Convocare le assemblee: cioè rivalutare gli
incontri faccia a faccia e l’incrocio degli sguardi dai quali soltanto possono
nascere vere amicizie e impegni comuni, quelli che le solitudini imposte dal
nostro sistema di vita stanno cancellando dalla faccia della Terra, condannando
tutti a un senso di impotenza. Il PNRR avrebbe potuto e dovuto finanziare
innanzitutto questo: una grande campagna di discussioni pubbliche sulle
alternative che abbiamo di fronte: per smascherare le posizioni negazioniste e,
soprattutto, per pronunciarsi sull’uso delle risorse che ogni comunità potrebbe
avere a disposizione se non venissero sperperate nelle tante iniziative uscite
dalla mente malata di Draghi, che mai prima di essere nominato capo di un
governo aveva speso una sola parola sulla crisi climatica…

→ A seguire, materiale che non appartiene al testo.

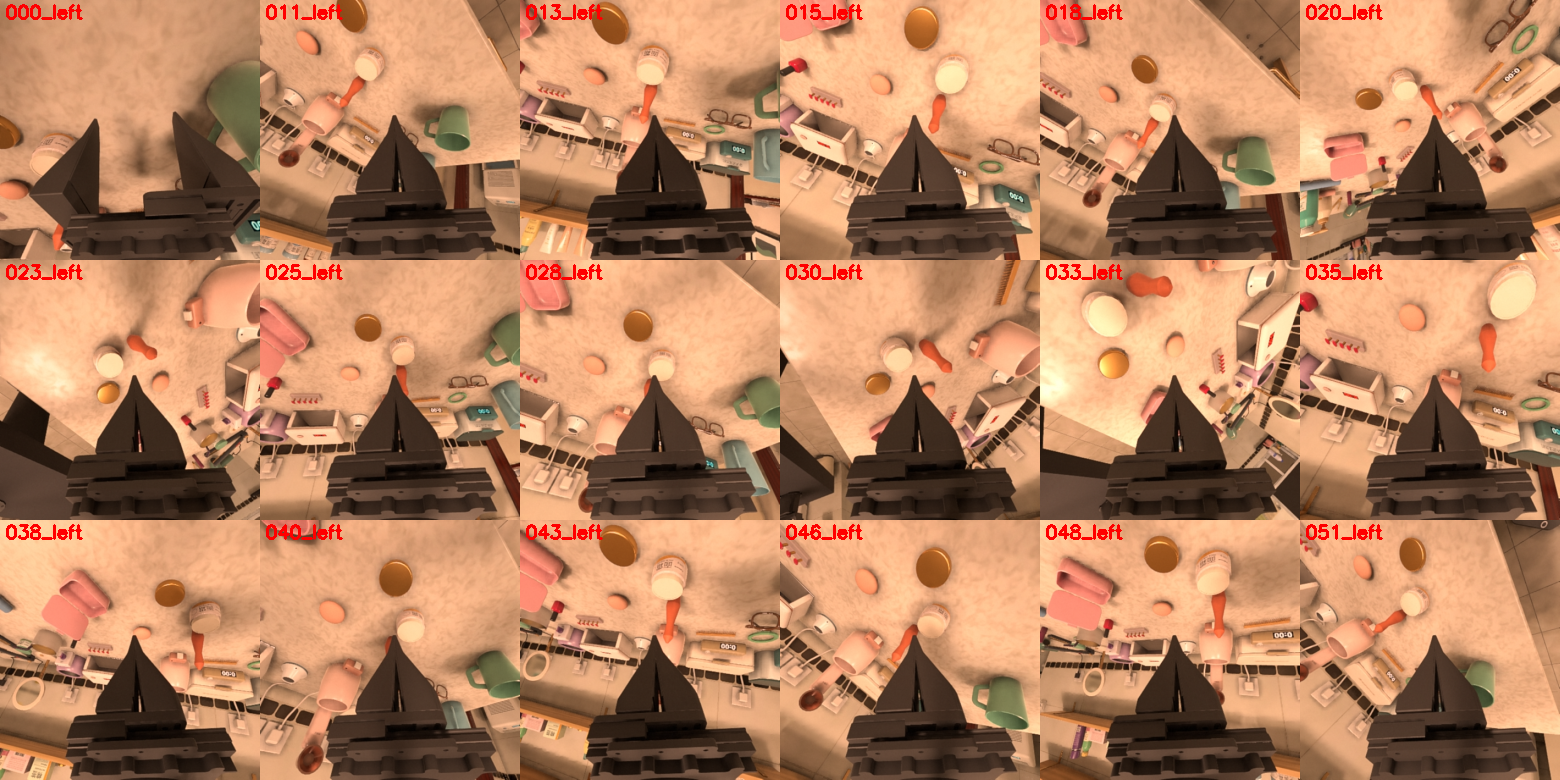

La conversione ecologica – lo aveva già detto Alex Langer – potrà
realizzarsi solo ricostituendo desiderio e piacere di vivere in comunità legate
– ma non vincolate – al proprio territorio e in grado di affrontare in relativa
autonomia la riorganizzazione su nuove basi della vita associata. Sempre però restando
aperte a ogni possibile apporto esterno, a partire da quello dei milioni di
migranti che la crisi climatica sta scagliando lungo le rotte della
sopravvivenza. O si pensa che ci si possa riconciliare con la Terra facendo
annegare o abbandonando nel deserto quel popolo di diseredati che il sistema
considera superflui?
Certamente un cambiamento del genere non può avvenire di colpo e meno che mai essere realizzato nella stessa misura o nelle stesse modalità ovunque e da tutti; la crisi ambientale, di cui quella climatica è solo un aspetto, sta marciando a velocità maggiore di quanto si prevedeva anni fa e anche di quanto è necessario per invertire veramente la rotta prima di doverne risentire tutti in modo irreversibile Anche se venissero rispettati gli accordi di Parigi del 2015, di per sé già insufficienti, ma continuamente violati e ora sottoposti a deroghe per dare la priorità alla guerra, alle sue devastazioni, alle sue ripercussioni in tutto il mondo: riarmo, bellicosità, rivincita dei fossili e ancora più fame. Ma è solo da comunità, o gruppi, o contropoteri locali impegnati in scelte che prefigurino l’adattamento alle condizioni di un futuro molto più ostico, ma ormai prossimo, che può venire l’esempio che dimostri o faccia intravvedere a chi è fermo o in ritardo che un altro mondo, molto migliore, è non solo necessario, ma anche possibile.